After it reaches maturity (熟成 jukusei), press it (しぼる shiboru) to separate the liquid raw shoyu (生醤油 kijouyu, namashouyu) from the raw dregs (生揚 kiage, namaage).
The raw shoyu is heated (火入 hiire 'fire-insert') (pasteurized) to make regular refined shoyu (醤油).

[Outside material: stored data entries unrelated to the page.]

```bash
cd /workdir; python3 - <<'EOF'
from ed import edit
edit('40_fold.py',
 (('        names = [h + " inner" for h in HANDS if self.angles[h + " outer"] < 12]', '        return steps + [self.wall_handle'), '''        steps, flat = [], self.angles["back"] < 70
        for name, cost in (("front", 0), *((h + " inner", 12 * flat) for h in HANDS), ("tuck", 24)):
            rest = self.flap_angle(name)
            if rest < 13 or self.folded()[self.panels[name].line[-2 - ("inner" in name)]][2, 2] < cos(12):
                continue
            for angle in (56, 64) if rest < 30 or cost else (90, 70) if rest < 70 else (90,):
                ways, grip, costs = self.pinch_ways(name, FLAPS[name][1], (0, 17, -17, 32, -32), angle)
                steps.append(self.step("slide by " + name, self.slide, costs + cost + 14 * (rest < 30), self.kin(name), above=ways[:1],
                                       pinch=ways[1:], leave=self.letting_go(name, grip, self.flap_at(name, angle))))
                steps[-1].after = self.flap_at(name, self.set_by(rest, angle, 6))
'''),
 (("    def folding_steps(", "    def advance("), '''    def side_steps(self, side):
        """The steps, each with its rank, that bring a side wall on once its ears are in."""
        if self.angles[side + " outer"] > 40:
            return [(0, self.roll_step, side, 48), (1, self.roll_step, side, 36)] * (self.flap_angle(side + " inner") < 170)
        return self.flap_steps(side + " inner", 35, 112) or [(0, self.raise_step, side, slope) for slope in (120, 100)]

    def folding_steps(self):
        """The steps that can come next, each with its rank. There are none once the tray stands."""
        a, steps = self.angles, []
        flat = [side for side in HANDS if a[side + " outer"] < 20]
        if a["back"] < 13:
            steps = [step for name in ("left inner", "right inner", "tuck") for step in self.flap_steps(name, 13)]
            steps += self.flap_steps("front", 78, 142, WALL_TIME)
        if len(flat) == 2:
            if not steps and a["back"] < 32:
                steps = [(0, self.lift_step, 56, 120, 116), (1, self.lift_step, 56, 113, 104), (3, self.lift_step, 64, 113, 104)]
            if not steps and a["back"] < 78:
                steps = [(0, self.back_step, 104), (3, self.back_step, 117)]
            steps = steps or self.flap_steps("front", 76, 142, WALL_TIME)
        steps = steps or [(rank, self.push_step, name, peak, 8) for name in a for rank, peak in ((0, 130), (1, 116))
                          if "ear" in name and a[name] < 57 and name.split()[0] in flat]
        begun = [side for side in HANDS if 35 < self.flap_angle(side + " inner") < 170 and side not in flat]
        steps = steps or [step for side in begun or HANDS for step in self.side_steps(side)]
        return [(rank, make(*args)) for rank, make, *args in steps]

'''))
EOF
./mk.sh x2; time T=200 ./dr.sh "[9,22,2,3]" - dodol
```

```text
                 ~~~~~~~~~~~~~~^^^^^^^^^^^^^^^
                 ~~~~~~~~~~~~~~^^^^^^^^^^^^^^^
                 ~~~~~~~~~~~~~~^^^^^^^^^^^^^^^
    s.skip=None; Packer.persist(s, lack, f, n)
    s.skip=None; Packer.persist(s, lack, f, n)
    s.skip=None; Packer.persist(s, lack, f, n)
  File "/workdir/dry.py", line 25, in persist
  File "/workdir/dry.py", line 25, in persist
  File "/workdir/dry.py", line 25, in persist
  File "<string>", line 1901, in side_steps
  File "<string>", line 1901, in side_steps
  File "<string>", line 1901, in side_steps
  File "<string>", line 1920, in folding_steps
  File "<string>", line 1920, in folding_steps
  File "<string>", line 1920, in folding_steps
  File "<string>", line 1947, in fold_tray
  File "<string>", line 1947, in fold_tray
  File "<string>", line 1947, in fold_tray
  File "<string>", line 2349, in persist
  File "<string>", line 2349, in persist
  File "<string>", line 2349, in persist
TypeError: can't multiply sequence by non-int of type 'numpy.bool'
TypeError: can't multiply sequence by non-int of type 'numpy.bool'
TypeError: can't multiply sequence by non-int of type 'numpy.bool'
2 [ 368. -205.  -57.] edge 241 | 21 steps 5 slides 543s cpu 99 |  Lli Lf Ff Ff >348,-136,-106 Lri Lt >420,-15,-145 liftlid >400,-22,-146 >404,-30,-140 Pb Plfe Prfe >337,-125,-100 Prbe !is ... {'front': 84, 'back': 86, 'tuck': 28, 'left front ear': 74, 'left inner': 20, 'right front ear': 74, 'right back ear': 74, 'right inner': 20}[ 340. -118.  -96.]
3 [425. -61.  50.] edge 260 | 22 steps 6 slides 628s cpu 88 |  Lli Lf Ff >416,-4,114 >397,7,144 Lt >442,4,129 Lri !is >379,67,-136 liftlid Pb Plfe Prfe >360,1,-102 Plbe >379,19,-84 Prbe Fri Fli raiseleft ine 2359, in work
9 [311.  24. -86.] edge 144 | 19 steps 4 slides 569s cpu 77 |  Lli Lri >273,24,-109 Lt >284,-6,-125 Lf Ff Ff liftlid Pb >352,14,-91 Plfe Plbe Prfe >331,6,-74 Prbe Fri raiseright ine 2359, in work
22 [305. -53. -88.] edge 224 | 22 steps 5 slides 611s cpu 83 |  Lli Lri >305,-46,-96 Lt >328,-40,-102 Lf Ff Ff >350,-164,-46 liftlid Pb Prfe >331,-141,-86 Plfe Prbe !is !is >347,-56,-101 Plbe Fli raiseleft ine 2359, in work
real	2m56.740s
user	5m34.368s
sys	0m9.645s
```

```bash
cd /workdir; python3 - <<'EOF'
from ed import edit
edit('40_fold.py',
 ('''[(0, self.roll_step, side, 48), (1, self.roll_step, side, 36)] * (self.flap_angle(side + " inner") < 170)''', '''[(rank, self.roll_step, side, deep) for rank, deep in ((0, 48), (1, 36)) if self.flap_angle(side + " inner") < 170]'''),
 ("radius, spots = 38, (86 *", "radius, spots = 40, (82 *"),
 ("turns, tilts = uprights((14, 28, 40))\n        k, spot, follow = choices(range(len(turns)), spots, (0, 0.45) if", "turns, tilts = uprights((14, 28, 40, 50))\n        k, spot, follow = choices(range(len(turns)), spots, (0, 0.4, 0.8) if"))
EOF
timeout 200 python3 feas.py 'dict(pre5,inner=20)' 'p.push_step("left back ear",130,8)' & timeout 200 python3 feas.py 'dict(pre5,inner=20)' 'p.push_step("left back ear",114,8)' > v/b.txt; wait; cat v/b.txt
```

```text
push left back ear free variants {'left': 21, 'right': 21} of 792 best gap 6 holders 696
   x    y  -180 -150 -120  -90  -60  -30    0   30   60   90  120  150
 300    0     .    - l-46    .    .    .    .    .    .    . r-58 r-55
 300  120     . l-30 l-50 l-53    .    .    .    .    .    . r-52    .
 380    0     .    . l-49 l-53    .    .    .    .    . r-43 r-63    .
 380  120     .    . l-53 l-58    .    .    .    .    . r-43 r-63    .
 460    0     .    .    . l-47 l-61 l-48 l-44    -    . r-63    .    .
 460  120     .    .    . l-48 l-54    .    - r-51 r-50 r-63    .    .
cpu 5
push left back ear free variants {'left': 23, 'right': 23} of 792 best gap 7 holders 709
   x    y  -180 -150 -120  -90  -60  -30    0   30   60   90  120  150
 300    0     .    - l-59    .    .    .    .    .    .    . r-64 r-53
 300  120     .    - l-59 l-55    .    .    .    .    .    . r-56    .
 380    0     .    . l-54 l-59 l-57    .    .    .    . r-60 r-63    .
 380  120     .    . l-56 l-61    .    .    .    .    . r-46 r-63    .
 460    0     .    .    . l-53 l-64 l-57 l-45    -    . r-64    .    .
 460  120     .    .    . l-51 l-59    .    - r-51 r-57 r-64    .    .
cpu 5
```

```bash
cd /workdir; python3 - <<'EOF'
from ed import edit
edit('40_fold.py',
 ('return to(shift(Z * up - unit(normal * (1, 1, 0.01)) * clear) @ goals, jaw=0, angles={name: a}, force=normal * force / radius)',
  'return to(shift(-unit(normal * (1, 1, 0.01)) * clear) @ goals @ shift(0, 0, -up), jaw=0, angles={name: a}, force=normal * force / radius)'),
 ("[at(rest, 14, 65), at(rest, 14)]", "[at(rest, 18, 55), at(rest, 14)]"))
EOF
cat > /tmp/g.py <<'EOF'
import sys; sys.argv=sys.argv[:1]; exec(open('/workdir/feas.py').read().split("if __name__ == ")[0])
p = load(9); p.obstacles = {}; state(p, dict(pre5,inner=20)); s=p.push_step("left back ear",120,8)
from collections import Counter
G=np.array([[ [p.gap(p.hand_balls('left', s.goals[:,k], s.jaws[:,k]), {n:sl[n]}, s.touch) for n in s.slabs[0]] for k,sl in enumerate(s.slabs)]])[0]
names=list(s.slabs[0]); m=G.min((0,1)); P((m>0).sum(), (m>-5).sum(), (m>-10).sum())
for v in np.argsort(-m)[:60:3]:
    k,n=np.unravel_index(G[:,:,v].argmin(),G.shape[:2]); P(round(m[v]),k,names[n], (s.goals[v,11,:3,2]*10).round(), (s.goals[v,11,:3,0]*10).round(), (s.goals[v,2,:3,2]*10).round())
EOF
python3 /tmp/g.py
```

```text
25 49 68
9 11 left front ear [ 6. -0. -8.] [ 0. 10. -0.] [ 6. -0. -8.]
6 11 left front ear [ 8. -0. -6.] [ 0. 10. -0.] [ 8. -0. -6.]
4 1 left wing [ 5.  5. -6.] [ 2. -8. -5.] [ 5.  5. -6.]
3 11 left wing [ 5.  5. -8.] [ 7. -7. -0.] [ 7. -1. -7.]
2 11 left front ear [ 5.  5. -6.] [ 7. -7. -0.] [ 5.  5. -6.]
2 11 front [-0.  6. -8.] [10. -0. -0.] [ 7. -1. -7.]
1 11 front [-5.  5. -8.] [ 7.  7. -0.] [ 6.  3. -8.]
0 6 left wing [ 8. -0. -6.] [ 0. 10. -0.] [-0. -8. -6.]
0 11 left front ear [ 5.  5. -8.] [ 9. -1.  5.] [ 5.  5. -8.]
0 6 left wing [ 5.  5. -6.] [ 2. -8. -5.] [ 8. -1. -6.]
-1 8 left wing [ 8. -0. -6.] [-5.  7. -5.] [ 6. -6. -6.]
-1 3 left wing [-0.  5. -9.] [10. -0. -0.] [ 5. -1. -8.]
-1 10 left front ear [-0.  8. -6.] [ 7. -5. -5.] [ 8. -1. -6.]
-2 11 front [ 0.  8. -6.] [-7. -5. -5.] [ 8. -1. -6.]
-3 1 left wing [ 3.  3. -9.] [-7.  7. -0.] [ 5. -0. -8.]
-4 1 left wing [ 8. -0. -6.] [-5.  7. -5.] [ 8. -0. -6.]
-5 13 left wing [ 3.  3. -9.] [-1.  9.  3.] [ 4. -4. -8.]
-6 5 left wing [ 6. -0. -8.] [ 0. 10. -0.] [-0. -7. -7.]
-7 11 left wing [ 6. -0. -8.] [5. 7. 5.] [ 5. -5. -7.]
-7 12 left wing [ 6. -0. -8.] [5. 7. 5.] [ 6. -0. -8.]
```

The solid dregs have many other uses. In 1781, a brewer in Yanai combined the dregs (instead of brine) with a new batch of malt to make Yanai's trademark 甘露醤油 Kanro Shouyu lit. 'sweet-dew shoyu', more prosaically known as 再仕込み醤油 sai-shikomi shouyu 'refermented shoyu', which has a lighter taste (淡口 usukuchi) especially suitable for delicate sashimi. This process is outlined in the bottom line of the chart above. (The Sagawa shop offers small spray bottles of Sweet Dew soy sauce.)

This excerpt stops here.